Inouye Jillian, Li Dongmei, Davis James, Arakaki Richard
School of Nursing, University of Nevada, Las Vegas, Las Vegas, NV (JI).
Hawaii J Med Public Health. 2015 Nov;74(11):360-8.
Asian Americans and Pacific Islanders are twice as likely to be diagnosed with type 2 diabetes compared to Caucasians. The objective was to determine the effect of cognitive behavioral therapy on quality of life, general health perceptions, depressive symptoms, and glycemia in Asians and Pacific Islanders with type 2 diabetes. The design was a randomized controlled clinical trial comparing cognitive behavioral therapy to diabetes education and support for six weekly sessions. Participants were recruited from two endocrinology practices; 207 were enrolled. The cognitive behavioral therapy group was provided self-management tools which included biofeedback, breathing exercises, and stress relievers, while the diabetes education and support group included diabetes education and group discussions. Assessments of psychosocial and clinical outcomes were obtained before and after sessions and 12 months PostSession. Differences between the two groups were examined using linear mixed-effects models with linear contrasts. The cognitive behavioral therapy group had improved depressive symptom scores from PreSession to EndSession compared to the diabetes education and support group (P < .03), but the improvement did not extend to 12 months PostSession. Similar results were observed with misguided support scores in the Multidimensional Diabetes Questionnaire (P < .03) and susceptibility in health beliefs (P < .01), but no significant differences in HbA1c improvement were found between the two groups. Both interventions improved outcomes from baseline but were not sustained for 1 year.

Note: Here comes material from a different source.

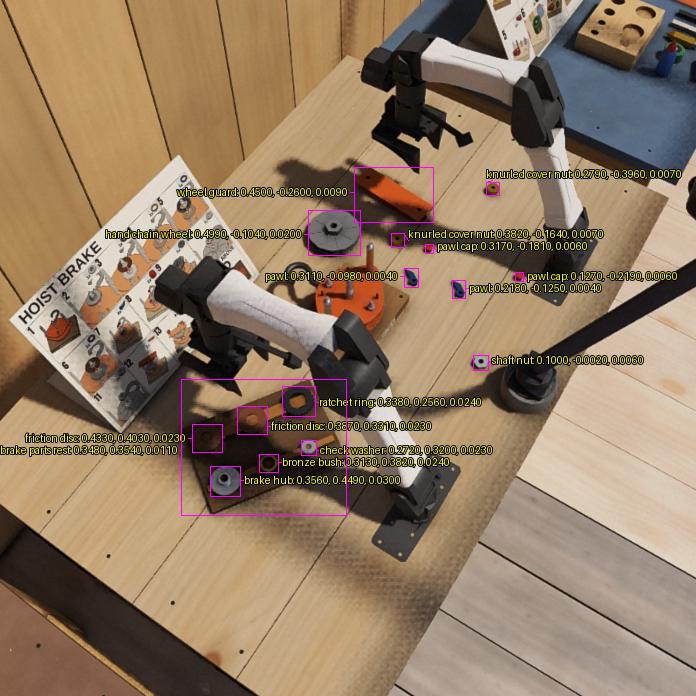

与白种人相比,亚裔美国人和太平洋岛民被诊断出患有2型糖尿病的可能性是其两倍。目的是确定认知行为疗法对患有2型糖尿病的亚裔和太平洋岛民的生活质量、总体健康认知、抑郁症状和血糖的影响。该设计是一项随机对照临床试验,将认知行为疗法与糖尿病教育及支持进行比较,为期六周,每周一次。参与者从两家内分泌科招募;共招募了207人。认知行为疗法组提供了自我管理工具,包括生物反馈、呼吸练习和压力缓解方法,而糖尿病教育及支持组包括糖尿病教育和小组讨论。在疗程前后以及疗程结束后12个月对心理社会和临床结果进行评估。使用带有线性对比的线性混合效应模型检查两组之间的差异。与糖尿病教育及支持组相比,认知行为疗法组从疗程开始到疗程结束时抑郁症状评分有所改善(P < 0.03),但这种改善在疗程结束后12个月并未持续。在多维糖尿病问卷中的误导性支持评分(P < 0.03)和健康信念易感性(P < 0.01)方面也观察到了类似结果,但两组之间糖化血红蛋白(HbA1c)改善情况没有显著差异。两种干预措施都使结果从基线有所改善,但未持续1年。